Document Design


This site targets an audience that represents a broad spectrum of the global Internet community. The audience includes the educational community, tsunami and interdisciplinary researchers, hazard management professionals, and people living in tsunami-threatened coastal communities. The WWW's interface design and document content were strongly influenced by the technical constraints imposed by the wide range of network connections and browser applications utilized by the target audience.

Internet Connections

Many types of Internet connections exist. The fastest connections, commonly available on university campuses and at large corporate facilities, are Ethernet connections. Users accessing the Internet over Ethernet connections can consistently realize file transfer rates, or throughput, of over 100 kilobytes per second (KB/s). Many of this site's potential users are limited to dial-up Serial Line Internet Protocol (SLIP) or Point-to-Point Protocol (PPP) connections through modems, with typical baud rates (bits per second) of 9600 - 28,800, limiting throughput over these dial-up connections to between one and three KB/s .

This wide range in throughput poses a significant development problem as multimedia resources are information-rich and hence inherently large in file size. Image files, even when stored in the compressed formats described later in this document, can be well over 100 KB in size. Animations, even relatively short clips several seconds in length, can be one or more megabytes (MB).

Consider a typical WWW document from this site which may have several small in-line images, usually about 10 KB in size each, and some text. The total amount of data that must be downloaded by the user from the server of such a page might be about 50 KB. The Ethernet-connected user would get this new page in about 0.5 s at 100 KB/s throughput. Comparatively, the dial-up-connected user would have to wait over 50 s with a 9600-baud modem. For the dial-up user to download and explore the 60 MB of animations, audio clips, images, and text currently on the WWW tsunami site, it would take over 15 hours at 9600 baud. Clearly, the dial-up user must be selective in the information that he/she chooses to access. To be selective, however, the user must be presented with clear textual and graphical cues to the information available.

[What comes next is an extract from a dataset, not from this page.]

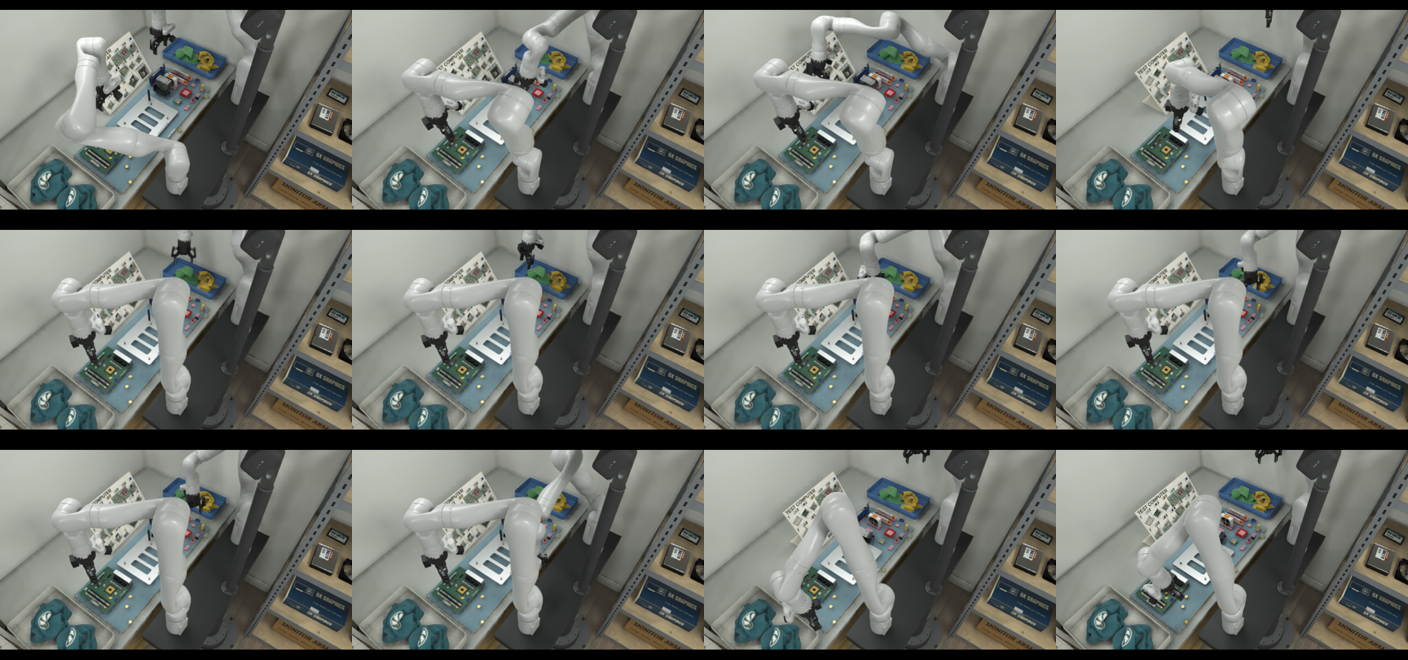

Much effort has been taken to present information on this site in the least data-intensive format for the primary links. Additional link-options, intended for users on high-bandwidth connections, are available to provide access to data-rich resources such as high-resolution images and animations. Documents presenting annotated images contain small, low-resolution in-line images. These in-line images serve as links to higher-resolution images, which may be 100 KB or more, that the user can select when a more detailed image is desired. The number of in-line images per document has been kept to a minimum as well, with typically fewer than 5 in-lines presented within a document. Also, an annotated individual frame from each animation is displayed to provide users with a visual cue as to the content of the animation. With the exception of the high-resolution images and animations, most of this site's documents have been kept to well under 50 KB, allowing even dial-up users to realistically download and browse through documents containing in-line images.

Browser Applications

In addition to the at least two order of magnitude difference in throughput realized by this site's target audience, several different browser programs are currently used. Although most graphics-capable browsers currently support HTML 2.0, many do not yet support the newly-proposed standard, HTML 3.0. The newly-proposed standard implements several features, including table formatting and sophisticated image formatting, not available with HTML 2.0. Several browsers, including Netscape's Navigator 1.1N and Mosaic 2.0, do support HTML 3.0 to a limited degree. In particular, Netscape's Navigator 1.1N supports all of the HTML formatting instructions used for this site's documents. Navigator 1.1N is freely available to the academic community, while Mosaic is freely available to any user through the NCSA at the University of Illinois. Given this availability, a decision was made to use many of the proposed HTML 3.0 features. Users with older software will have to upgrade to an HTML 3.0 compatible browser to properly view this site's documents that contain tables and aligned images.